La superiorità criminale dei DE STEFANO ed in particolare di DE STEFANO Giuseppe, che mutua e perpetua il carisma criminale del defunto padre DE STEFANO Paolo (anche con riferimento al suo ruolo di vertice della SANTA – n.d.r.), viene confermata non solamente dalle dichiarazioni di un intraneo al medesimo sodalizio, vicinissimo a DE STEFANO Giuseppe, ovverossia il collaboratore FIUME, ma, altresì, risulta corroborata dagli esiti dell’attività captativa relativa a CHIRICO Angelo Gaetano, allorché dichiara che “tutto parte da là… danno l’ordine da là… tutto ruoto intorno allo stesso perno… intorno ai DE STEFANO… se quelli gli cercano conto glielo devono dare…”. Il “perno” di cui parla CHIRICO coincide esattamente con “la fonte” alla quale MESIANO Carlo sa di doversi rivolgere per “mettere tutto a posto” in ordine al lavoro da eseguire in via del Torrione, come, poi, confermatogli da Giorgetto De Stefano.

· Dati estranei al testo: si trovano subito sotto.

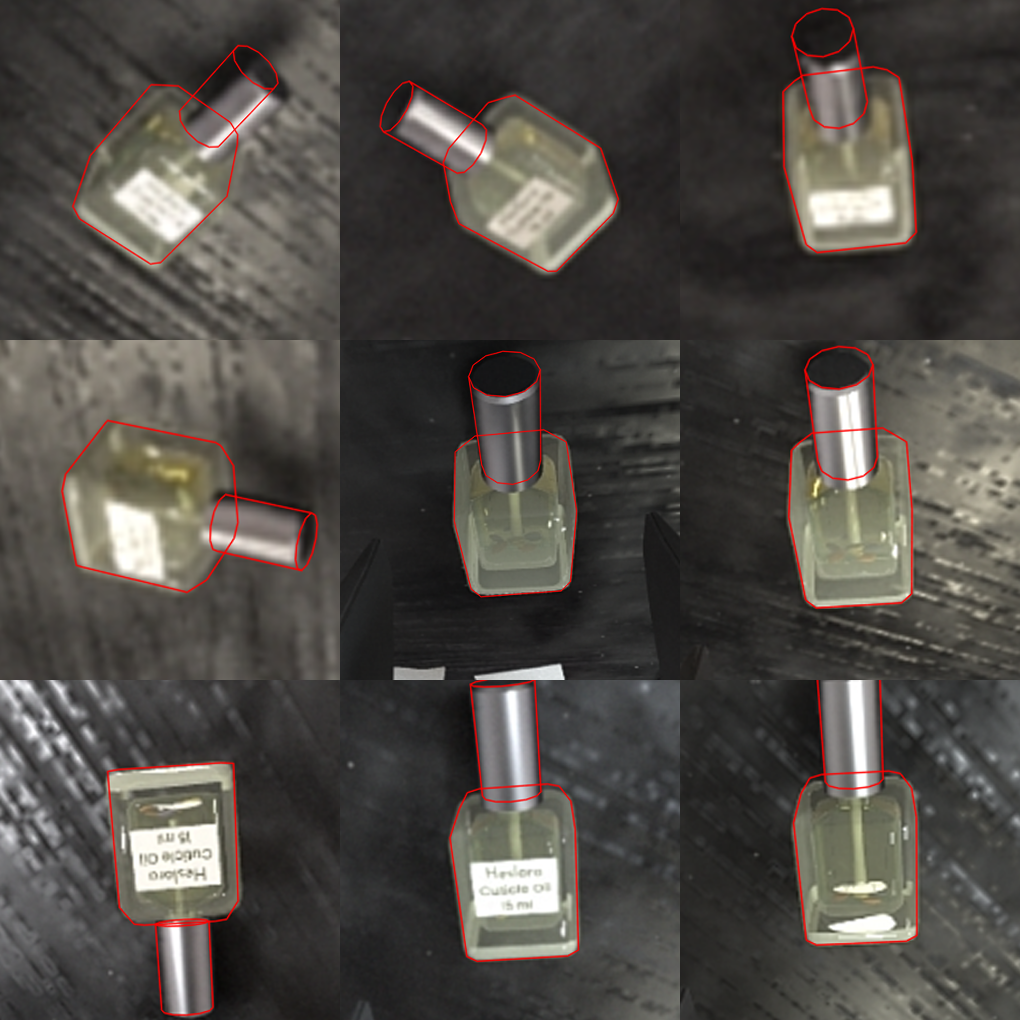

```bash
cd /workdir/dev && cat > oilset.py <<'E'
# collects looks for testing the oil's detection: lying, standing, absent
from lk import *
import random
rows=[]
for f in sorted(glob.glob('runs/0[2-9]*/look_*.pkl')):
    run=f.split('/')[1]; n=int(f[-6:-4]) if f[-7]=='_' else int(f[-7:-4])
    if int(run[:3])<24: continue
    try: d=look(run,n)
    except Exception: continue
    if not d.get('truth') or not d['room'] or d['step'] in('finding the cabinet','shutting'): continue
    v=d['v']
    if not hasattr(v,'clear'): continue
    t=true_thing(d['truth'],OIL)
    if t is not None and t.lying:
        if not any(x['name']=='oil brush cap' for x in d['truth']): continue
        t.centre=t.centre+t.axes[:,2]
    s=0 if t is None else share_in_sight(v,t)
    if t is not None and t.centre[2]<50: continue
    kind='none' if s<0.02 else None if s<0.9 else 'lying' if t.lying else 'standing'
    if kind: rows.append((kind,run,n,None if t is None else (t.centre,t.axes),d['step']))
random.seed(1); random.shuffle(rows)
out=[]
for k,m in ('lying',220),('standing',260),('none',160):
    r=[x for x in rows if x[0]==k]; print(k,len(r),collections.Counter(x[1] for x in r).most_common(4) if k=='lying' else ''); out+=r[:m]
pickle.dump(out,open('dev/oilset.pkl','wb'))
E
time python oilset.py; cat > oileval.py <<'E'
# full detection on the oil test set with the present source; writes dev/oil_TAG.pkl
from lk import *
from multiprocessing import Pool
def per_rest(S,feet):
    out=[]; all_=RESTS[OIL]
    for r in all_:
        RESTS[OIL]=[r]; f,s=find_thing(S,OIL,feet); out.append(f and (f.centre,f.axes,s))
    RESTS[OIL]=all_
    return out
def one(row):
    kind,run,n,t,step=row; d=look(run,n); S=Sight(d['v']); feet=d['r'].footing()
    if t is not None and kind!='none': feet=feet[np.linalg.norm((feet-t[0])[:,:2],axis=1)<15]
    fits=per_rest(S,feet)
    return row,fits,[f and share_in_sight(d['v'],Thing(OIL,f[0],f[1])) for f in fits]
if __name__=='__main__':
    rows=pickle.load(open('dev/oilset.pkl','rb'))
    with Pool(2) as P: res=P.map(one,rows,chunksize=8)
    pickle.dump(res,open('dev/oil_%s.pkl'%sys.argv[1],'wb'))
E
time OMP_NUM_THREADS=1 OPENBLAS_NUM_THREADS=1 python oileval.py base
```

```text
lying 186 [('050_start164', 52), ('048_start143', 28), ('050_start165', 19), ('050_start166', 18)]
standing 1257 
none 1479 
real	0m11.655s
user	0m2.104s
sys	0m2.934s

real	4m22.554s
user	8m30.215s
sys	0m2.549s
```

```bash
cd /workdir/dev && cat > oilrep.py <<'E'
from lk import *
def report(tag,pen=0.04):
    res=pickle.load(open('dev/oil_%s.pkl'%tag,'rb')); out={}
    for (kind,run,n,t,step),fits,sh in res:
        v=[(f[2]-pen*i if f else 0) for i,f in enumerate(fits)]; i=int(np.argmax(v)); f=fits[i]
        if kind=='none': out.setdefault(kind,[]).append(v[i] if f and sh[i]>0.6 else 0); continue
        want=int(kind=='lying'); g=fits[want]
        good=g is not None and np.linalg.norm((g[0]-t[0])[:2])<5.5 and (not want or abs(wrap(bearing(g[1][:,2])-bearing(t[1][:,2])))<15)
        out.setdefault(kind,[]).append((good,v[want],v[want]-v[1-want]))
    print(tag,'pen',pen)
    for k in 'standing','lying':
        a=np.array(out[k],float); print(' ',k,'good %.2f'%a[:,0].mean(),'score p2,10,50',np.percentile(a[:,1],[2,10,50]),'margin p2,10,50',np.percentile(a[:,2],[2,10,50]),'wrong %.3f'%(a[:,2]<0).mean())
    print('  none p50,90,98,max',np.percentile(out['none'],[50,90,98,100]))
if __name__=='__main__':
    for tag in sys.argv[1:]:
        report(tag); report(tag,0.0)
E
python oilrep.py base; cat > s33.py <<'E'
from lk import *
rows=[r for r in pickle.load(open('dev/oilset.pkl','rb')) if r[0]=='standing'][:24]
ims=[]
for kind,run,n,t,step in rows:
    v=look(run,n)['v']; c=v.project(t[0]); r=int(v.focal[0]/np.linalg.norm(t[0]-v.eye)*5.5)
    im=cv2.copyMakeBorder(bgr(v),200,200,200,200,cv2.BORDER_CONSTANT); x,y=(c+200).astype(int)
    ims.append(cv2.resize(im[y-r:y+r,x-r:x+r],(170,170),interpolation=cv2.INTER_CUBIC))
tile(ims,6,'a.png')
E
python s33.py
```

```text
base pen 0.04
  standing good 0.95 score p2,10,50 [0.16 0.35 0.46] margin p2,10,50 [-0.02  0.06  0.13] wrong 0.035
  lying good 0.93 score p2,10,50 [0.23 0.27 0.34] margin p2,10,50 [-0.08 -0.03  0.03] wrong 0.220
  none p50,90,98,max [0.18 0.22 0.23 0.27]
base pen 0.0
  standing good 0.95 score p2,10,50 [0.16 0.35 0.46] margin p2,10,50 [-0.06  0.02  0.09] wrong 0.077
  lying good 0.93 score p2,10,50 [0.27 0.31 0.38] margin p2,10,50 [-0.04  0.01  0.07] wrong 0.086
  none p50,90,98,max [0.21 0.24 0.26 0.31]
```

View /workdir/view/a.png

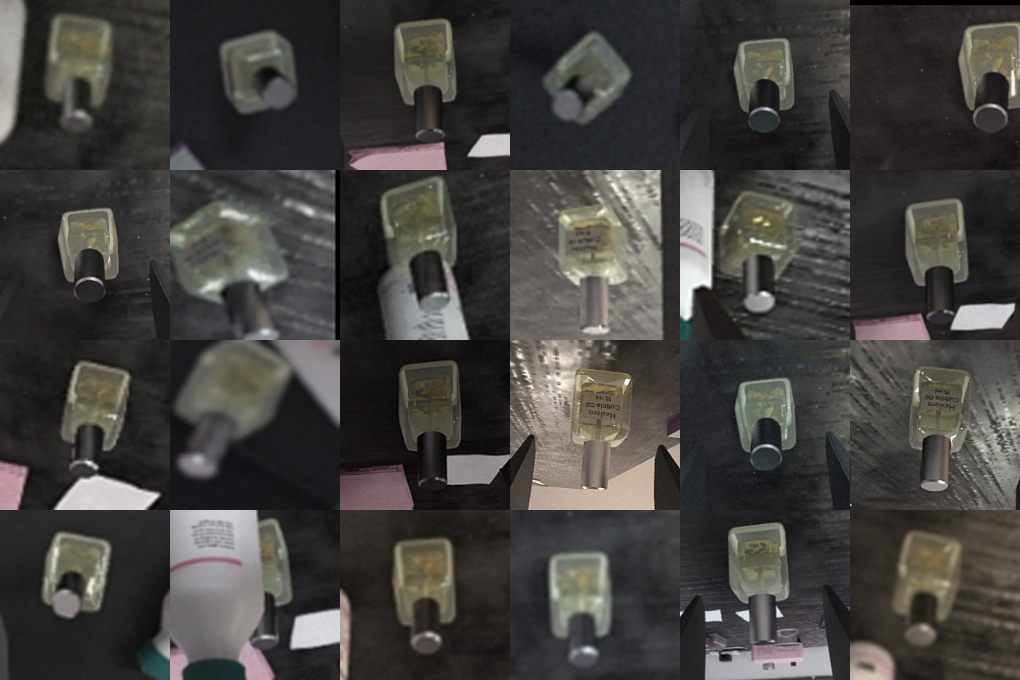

Ed ancora tale potere che promana dall’alto in modo cogente emerge, altresì, dalle intercettazioni in casa Pelle, allorché Ficara Giovanni dichiara che anche per un semplice “mal di testa” bisogna rivolgersi ai San Giovanni, ovverossia ai DE STEFANO con cui intrattiene un rapporto di comparato.
Inoltre, si verifica la successione ereditaria da LIBRI Domenico (deceduto il 1 gennaio 2006) al fratello LIBRI Pasquale, nel ruolo di garante del rispetto delle regole, tant’è che quando occorre rivolgersi ad “Archi” – come in più occasioni manifestato da Buda Pasquale, Passalacqua Domenico, Barbieri Domenico ed altri componenti delle cosche villesi per la risoluzione di problematiche e conflitti, ad ulteriore riprova dell’extraterritorialità di siffatto organismo di vertice – non può non essere necessaria anche la parola di LIBRI Pasquale, che fa parte della medesima struttura sovraordinata, non potendo essa comandare sull’intero mandamento senza il benestare di colui che incarna la perpetuazione nel tempo di quelle regole basilari di rispetto imposte a suo tempo dal defunto germano Mico LIBRI (cfr. intercettazione progr. 2660 del 12.01.2007 RIT 1858/06).
Emerge, altresì, il ruolo apicale di TEGANO Giovanni, affermato univocamente da tutti i collaboratori escussi ed in primis da un intraneo all’omonimo sodalizio, Moio Roberto, il quale lo definisce un “Mammasantissima” (riconoscimento che spetta ai soli componenti della SANTA – n.d.r.), ed ancora Villani lo qualifica come un “capo in testa” al pari di CONDELLO Pasquale, avendo essi acquisito prestigio criminale per i meriti maturati sul campo, essendo poi successiva ma più rapida l’ascesa di DE STEFANO Giuseppe, più giovane degli altri. TEGANO Giovanni viene collocato al vertice della <<ndrangheta cattiva>> da Villani ed a capo della <<ndrangheta che comanda>> da Lo Giudice Antonino, come colui che aveva voce in capitolo nell’ambito della superassociazione di cui parla FIUME, unitamente a Giuseppe DE STEFANO, CONDELLO Pasquale e LIBRI Pasquale. In particolare Giovanni TEGANO aveva sempre rivestito il ruolo di “vecchio saggio”, col quale si consultava già in passato Paolo DE STEFANO.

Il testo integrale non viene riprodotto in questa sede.